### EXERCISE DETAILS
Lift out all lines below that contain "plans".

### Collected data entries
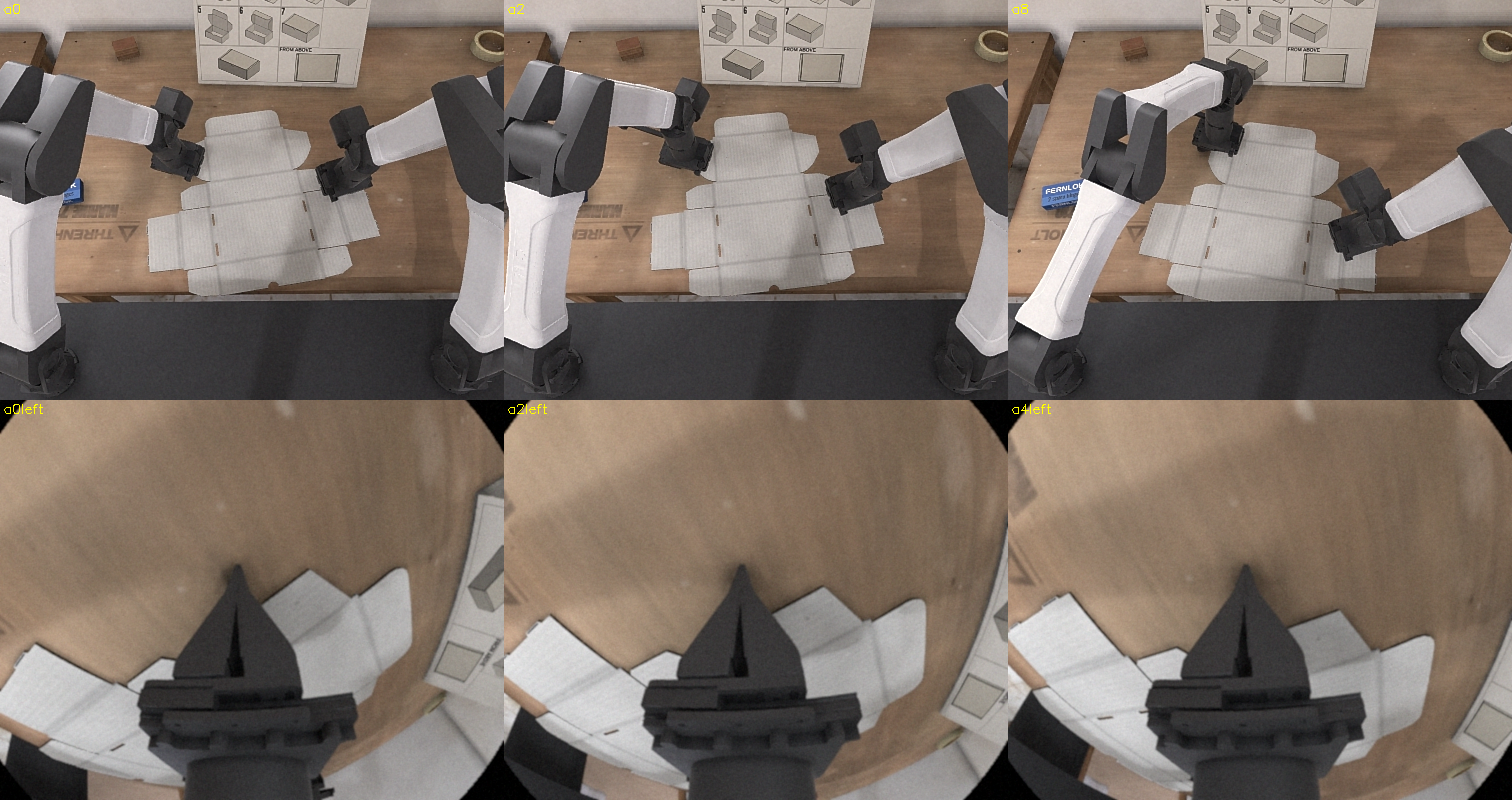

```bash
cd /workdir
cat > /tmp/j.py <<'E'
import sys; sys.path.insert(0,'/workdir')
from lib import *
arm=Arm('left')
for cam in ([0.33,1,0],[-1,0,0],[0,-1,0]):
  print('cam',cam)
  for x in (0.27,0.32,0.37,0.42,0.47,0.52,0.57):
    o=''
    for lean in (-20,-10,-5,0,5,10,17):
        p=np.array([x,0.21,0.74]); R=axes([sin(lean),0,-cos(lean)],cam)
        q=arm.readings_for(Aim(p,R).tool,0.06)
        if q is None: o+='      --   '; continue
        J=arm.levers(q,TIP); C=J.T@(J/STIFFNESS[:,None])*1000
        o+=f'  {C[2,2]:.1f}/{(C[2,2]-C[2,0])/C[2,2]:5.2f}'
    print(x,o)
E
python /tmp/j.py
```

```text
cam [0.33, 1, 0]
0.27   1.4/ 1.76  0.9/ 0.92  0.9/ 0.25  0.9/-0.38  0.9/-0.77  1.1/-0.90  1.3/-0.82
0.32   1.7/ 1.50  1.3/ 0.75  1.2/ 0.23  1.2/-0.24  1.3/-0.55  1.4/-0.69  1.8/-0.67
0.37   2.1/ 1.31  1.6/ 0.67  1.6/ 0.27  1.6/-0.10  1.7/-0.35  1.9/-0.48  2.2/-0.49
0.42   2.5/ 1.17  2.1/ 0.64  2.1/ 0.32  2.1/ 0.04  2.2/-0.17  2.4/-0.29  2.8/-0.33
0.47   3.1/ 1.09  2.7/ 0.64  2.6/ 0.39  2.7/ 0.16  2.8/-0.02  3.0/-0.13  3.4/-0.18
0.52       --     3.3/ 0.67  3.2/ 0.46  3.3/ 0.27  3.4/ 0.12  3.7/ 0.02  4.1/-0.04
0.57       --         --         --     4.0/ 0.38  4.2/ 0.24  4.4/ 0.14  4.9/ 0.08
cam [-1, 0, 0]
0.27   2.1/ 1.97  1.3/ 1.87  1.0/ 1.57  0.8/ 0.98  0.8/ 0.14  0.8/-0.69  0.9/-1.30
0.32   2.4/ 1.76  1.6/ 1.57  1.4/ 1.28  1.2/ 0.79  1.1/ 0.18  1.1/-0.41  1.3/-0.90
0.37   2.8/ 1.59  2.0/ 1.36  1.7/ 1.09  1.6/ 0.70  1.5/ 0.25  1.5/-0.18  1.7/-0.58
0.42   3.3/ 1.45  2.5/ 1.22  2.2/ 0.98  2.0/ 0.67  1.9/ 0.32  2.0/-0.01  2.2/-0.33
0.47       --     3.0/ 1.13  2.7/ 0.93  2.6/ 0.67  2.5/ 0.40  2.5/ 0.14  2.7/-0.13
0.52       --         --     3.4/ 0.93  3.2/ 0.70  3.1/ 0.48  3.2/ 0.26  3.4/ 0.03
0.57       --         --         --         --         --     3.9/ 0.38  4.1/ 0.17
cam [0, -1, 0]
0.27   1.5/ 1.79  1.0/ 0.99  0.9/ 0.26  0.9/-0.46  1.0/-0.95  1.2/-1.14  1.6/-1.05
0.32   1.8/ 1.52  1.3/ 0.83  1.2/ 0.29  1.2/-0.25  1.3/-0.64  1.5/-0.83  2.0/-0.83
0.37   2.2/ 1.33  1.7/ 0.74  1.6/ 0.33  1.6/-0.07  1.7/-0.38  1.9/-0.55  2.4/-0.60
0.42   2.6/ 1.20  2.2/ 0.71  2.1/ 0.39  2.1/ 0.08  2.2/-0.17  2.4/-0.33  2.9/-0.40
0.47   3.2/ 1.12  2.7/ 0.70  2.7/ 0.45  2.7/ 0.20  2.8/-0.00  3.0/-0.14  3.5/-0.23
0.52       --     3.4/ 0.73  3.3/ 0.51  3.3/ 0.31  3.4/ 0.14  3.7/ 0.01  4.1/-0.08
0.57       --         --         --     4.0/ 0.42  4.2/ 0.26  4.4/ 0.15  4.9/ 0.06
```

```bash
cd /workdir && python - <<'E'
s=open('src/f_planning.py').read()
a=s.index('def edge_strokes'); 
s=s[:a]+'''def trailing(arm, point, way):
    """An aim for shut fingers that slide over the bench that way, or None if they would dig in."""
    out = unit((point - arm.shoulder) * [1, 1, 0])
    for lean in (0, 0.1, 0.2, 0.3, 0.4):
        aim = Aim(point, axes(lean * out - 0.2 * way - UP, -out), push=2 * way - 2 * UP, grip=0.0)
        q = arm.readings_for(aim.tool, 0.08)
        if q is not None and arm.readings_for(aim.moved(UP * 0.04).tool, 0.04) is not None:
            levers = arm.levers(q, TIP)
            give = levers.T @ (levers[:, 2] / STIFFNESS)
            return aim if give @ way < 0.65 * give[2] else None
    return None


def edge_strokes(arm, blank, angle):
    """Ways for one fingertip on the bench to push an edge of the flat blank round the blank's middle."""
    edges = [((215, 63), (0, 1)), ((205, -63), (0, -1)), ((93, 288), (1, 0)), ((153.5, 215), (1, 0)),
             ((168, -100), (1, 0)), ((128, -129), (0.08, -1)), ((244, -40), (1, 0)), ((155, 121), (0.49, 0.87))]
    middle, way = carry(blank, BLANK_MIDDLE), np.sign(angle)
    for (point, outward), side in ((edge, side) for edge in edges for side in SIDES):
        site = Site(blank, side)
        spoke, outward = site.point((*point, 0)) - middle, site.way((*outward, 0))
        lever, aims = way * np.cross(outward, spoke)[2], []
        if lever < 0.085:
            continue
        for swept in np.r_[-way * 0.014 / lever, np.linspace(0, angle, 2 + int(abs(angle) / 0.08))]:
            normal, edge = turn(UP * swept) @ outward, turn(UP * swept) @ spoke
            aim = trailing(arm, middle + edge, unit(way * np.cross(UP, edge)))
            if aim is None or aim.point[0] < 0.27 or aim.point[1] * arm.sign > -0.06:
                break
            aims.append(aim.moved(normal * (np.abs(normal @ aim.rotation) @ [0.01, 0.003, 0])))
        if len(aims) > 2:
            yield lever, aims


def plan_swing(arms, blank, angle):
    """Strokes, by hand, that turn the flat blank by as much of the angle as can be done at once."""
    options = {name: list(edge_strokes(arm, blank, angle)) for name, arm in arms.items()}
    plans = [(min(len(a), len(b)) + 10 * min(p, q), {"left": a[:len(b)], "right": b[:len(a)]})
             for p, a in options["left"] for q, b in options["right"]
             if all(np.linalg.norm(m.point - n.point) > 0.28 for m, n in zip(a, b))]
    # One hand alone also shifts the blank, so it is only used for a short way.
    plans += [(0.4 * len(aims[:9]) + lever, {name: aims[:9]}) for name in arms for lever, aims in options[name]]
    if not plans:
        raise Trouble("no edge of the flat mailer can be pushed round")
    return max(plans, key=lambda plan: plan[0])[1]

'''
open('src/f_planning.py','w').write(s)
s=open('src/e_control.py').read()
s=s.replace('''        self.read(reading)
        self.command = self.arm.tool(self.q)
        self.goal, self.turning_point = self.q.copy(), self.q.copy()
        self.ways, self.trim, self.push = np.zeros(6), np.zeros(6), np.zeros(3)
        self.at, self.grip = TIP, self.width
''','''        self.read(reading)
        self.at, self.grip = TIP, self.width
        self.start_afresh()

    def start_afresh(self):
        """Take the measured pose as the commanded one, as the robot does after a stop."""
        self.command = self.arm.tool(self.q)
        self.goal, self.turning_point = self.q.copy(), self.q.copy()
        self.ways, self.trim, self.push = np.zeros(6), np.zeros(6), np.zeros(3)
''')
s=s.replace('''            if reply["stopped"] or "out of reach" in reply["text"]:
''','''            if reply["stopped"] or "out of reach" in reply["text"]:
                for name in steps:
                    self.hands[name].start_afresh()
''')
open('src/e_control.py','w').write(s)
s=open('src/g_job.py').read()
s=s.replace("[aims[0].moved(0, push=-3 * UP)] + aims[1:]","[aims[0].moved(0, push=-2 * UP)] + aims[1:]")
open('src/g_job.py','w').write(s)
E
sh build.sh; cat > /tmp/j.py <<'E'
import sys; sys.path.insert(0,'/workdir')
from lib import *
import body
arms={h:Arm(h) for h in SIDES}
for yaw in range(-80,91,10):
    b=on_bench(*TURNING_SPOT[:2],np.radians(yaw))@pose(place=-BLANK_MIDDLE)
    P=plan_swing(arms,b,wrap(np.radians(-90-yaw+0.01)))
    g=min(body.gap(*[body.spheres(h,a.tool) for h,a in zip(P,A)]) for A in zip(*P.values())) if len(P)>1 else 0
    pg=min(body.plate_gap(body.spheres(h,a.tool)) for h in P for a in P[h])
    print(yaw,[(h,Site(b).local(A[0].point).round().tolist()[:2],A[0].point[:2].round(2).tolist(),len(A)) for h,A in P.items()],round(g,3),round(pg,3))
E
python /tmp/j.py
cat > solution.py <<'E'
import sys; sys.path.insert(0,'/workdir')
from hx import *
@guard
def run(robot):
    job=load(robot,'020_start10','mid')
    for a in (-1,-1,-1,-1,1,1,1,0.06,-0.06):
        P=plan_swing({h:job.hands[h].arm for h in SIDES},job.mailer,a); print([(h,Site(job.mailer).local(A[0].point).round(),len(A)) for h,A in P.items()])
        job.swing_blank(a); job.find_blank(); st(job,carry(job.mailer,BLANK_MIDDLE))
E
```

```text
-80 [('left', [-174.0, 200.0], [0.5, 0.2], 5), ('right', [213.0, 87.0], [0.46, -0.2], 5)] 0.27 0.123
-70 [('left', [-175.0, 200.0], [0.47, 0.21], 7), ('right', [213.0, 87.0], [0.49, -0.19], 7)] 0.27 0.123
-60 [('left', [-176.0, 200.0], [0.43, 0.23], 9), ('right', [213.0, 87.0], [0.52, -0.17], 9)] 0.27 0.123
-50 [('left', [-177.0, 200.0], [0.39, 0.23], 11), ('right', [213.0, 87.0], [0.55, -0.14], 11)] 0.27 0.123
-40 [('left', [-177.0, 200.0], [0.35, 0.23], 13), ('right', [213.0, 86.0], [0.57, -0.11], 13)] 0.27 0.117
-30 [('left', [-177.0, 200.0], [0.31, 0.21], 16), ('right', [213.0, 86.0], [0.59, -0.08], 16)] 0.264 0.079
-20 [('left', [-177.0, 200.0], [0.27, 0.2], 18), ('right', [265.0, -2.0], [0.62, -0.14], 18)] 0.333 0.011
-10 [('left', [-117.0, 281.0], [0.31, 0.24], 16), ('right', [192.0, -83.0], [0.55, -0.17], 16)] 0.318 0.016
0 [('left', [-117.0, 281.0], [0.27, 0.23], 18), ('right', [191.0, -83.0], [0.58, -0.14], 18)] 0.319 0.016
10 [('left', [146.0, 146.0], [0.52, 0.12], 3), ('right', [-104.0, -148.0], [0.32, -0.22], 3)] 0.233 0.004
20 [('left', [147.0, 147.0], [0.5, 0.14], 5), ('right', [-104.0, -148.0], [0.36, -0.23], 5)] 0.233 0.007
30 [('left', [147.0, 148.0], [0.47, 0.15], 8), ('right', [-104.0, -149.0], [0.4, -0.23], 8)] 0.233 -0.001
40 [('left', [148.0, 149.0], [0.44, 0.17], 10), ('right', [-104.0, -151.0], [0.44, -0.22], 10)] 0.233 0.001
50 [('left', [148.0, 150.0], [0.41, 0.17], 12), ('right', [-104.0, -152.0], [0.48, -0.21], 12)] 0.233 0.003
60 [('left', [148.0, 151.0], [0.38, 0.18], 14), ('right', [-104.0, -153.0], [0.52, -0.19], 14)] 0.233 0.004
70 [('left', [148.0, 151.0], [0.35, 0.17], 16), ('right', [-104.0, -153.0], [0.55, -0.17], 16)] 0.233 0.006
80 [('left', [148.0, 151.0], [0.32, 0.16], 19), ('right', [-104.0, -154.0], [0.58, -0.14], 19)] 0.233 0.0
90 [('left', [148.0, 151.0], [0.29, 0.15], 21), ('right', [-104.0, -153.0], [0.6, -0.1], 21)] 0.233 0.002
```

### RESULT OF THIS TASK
    plans = [(min(len(a), len(b)) + 10 * min(p, q), {"left": a[:len(b)], "right": b[:len(a)]})
    plans += [(0.4 * len(aims[:9]) + lever, {name: aims[:9]}) for name in arms for lever, aims in options[name]]
    if not plans:
    return max(plans, key=lambda plan: plan[0])[1]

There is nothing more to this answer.